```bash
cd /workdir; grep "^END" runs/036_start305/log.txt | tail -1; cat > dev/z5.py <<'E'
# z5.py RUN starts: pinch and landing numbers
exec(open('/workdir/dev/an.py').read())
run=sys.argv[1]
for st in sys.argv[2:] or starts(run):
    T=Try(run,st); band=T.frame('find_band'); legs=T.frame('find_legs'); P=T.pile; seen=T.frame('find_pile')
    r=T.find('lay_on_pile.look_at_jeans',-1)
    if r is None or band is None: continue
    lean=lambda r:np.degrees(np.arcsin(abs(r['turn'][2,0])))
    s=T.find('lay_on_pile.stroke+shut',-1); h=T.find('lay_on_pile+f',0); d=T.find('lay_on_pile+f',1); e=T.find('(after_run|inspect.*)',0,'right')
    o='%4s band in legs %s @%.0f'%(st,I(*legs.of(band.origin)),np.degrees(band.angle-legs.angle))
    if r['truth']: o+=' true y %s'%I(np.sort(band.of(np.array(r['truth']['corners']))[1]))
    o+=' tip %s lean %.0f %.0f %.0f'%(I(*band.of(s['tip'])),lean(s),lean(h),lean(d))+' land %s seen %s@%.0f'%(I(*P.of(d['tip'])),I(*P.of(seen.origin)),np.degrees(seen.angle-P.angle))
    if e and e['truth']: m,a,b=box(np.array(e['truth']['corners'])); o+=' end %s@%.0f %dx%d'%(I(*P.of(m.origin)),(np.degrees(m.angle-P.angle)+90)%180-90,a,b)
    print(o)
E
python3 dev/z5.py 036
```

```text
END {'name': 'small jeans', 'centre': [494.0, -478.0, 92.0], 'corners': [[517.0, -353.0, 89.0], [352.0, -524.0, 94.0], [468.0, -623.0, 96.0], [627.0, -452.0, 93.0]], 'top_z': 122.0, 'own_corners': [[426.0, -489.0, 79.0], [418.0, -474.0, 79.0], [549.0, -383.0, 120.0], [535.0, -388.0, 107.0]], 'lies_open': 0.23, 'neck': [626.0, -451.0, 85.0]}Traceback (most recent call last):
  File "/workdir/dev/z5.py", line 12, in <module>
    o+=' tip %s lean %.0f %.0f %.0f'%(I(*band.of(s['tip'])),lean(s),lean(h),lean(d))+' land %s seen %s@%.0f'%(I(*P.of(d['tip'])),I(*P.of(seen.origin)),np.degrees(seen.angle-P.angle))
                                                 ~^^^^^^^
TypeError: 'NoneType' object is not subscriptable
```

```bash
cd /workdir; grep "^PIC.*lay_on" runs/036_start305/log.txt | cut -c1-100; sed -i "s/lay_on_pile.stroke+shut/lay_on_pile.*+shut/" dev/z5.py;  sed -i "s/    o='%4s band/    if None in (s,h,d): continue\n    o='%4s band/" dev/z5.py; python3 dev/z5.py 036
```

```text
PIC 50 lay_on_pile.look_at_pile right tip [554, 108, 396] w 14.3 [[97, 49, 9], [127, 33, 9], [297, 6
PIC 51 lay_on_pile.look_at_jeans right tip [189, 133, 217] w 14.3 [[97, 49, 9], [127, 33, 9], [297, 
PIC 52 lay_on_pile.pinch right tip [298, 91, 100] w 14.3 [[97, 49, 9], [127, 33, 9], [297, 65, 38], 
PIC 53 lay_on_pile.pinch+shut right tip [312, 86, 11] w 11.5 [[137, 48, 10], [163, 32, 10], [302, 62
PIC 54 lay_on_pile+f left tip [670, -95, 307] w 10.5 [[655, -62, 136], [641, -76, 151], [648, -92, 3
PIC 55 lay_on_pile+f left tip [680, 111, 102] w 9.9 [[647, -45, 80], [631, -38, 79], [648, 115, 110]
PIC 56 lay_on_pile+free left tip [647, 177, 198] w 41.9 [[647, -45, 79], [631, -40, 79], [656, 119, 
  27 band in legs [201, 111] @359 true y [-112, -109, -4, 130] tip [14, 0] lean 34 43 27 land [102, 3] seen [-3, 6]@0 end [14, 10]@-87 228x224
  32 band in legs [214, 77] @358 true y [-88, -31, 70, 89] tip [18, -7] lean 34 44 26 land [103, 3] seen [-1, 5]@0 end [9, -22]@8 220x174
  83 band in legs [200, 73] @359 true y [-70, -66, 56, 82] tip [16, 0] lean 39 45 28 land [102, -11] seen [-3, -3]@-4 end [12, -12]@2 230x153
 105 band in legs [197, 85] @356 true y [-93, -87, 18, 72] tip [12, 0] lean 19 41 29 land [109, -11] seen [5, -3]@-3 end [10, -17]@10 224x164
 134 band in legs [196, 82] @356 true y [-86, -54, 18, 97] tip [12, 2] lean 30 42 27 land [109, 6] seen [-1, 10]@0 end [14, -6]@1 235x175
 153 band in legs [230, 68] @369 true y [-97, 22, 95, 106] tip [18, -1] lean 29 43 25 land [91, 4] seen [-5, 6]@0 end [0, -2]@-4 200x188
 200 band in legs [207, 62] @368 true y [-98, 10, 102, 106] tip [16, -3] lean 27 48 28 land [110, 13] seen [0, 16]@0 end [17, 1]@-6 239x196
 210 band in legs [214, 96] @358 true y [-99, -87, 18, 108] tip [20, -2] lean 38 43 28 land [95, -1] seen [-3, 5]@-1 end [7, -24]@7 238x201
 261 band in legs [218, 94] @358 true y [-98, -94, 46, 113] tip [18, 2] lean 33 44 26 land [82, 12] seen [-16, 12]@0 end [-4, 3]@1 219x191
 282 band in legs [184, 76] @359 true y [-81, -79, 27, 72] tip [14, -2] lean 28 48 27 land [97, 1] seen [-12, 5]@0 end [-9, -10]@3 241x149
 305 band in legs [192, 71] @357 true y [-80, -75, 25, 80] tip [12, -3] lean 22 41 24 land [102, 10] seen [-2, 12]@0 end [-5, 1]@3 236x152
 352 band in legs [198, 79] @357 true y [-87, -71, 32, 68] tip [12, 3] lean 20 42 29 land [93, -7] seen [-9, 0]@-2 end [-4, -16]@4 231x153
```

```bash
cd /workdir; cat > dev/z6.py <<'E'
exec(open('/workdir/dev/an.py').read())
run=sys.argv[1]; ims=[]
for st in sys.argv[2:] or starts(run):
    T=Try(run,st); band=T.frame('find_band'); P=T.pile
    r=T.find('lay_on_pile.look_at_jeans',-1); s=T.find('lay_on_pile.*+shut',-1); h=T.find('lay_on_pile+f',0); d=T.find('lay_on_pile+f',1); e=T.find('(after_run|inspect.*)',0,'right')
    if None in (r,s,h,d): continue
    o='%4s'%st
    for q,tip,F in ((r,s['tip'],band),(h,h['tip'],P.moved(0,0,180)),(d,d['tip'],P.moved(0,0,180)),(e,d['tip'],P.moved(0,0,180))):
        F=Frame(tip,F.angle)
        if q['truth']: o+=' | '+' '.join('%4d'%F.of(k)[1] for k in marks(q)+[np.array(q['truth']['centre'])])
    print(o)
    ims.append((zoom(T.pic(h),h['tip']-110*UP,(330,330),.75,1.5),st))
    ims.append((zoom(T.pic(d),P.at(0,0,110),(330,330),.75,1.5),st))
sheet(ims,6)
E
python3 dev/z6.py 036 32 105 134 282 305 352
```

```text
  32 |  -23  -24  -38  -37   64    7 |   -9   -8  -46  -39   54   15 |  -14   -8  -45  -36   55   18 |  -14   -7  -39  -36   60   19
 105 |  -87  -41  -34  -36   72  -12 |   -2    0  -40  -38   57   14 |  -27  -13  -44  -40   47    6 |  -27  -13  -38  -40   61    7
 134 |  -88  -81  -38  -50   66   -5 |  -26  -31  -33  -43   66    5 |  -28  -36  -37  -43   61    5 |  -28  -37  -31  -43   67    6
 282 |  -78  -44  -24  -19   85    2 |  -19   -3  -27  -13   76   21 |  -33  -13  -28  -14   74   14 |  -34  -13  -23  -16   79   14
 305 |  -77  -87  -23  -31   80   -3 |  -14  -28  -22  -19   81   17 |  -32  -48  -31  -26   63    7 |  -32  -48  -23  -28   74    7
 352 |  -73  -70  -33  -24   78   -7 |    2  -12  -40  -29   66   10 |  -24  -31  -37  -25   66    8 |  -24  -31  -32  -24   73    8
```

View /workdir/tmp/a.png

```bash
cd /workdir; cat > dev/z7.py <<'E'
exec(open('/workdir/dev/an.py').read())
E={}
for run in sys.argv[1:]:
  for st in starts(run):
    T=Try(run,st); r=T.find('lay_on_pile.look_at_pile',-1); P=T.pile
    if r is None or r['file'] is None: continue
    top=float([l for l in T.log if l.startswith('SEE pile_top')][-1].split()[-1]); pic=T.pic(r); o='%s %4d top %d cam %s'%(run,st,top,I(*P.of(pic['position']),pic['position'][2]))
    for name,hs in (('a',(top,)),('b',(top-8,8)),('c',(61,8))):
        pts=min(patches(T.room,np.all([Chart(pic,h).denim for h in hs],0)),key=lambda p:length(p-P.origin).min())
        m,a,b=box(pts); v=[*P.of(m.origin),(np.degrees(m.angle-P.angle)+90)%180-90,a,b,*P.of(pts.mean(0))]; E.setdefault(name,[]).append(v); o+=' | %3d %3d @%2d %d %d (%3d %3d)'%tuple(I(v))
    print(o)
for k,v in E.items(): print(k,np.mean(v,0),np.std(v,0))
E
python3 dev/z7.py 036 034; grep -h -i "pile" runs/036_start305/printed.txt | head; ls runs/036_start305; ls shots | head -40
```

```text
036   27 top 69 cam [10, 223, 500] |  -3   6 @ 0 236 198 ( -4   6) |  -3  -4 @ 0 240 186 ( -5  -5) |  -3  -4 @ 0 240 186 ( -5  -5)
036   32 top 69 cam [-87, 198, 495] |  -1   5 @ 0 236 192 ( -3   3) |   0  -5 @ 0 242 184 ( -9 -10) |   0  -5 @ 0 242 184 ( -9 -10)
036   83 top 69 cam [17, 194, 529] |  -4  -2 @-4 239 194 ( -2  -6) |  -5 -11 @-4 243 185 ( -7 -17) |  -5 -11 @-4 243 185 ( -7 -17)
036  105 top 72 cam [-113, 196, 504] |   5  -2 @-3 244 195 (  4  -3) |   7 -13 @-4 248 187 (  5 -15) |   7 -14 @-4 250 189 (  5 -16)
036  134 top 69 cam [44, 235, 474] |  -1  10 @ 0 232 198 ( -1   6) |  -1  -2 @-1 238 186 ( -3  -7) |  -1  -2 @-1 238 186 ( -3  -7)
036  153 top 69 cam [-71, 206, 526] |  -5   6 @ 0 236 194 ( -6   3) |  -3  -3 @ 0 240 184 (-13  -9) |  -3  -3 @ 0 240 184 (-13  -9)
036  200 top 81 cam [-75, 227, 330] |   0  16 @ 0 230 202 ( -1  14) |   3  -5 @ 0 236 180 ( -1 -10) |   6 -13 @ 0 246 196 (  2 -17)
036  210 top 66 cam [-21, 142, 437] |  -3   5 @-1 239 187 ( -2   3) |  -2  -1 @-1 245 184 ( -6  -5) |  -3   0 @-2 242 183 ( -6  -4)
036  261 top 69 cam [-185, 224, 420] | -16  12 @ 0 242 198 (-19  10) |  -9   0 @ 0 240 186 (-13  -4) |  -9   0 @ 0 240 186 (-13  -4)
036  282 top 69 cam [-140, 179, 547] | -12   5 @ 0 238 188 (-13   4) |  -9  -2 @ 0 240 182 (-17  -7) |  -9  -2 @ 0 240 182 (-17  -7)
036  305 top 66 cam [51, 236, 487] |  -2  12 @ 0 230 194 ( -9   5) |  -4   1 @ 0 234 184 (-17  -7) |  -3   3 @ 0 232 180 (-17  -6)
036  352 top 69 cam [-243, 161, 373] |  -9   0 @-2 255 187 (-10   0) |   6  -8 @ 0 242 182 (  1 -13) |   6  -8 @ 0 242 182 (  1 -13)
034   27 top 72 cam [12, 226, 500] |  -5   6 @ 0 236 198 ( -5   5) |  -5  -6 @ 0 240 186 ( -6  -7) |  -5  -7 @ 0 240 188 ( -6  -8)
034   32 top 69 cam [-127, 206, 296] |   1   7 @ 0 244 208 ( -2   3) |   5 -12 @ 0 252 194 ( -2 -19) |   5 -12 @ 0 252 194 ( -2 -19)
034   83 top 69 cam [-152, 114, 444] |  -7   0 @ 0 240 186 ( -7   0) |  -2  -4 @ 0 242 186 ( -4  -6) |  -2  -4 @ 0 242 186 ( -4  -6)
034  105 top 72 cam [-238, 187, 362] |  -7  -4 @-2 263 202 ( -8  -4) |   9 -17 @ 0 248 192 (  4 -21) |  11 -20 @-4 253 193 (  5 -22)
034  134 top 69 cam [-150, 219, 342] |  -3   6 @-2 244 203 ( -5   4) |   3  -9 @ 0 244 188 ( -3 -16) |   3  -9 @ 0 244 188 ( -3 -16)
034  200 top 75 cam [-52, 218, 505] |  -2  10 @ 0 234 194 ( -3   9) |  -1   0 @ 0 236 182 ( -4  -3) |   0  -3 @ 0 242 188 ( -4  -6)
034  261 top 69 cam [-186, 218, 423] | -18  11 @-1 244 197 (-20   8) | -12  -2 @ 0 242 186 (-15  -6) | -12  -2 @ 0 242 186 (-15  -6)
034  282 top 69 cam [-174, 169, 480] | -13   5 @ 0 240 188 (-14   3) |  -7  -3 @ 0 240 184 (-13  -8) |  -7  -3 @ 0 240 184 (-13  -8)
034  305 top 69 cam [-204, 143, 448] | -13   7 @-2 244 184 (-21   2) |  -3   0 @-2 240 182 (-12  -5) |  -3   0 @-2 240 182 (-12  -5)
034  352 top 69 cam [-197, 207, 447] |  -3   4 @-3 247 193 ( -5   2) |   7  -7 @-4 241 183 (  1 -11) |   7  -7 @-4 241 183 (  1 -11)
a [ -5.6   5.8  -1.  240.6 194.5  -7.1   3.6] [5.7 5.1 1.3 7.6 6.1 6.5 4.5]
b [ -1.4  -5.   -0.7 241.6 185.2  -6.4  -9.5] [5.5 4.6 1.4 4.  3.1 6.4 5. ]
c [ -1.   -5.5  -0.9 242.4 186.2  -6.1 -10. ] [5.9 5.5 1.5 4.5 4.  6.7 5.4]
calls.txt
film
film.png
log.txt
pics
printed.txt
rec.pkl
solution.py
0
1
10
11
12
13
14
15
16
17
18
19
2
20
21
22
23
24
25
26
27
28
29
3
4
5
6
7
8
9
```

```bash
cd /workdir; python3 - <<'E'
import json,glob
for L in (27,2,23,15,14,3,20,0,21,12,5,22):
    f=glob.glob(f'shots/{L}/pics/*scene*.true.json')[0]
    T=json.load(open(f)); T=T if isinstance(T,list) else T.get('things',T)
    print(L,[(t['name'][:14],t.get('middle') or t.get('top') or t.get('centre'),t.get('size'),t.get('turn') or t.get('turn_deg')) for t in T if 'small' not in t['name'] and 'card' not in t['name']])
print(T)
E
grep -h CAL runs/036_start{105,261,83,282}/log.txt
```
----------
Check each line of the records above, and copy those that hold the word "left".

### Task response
PIC 54 lay_on_pile+f left tip [670, -95, 307] w 10.5 [[655, -62, 136], [641, -76, 151], [648, -92, 3
PIC 55 lay_on_pile+f left tip [680, 111, 102] w 9.9 [[647, -45, 80], [631, -38, 79], [648, 115, 110]
PIC 56 lay_on_pile+free left tip [647, 177, 198] w 41.9 [[647, -45, 79], [631, -40, 79], [656, 119, 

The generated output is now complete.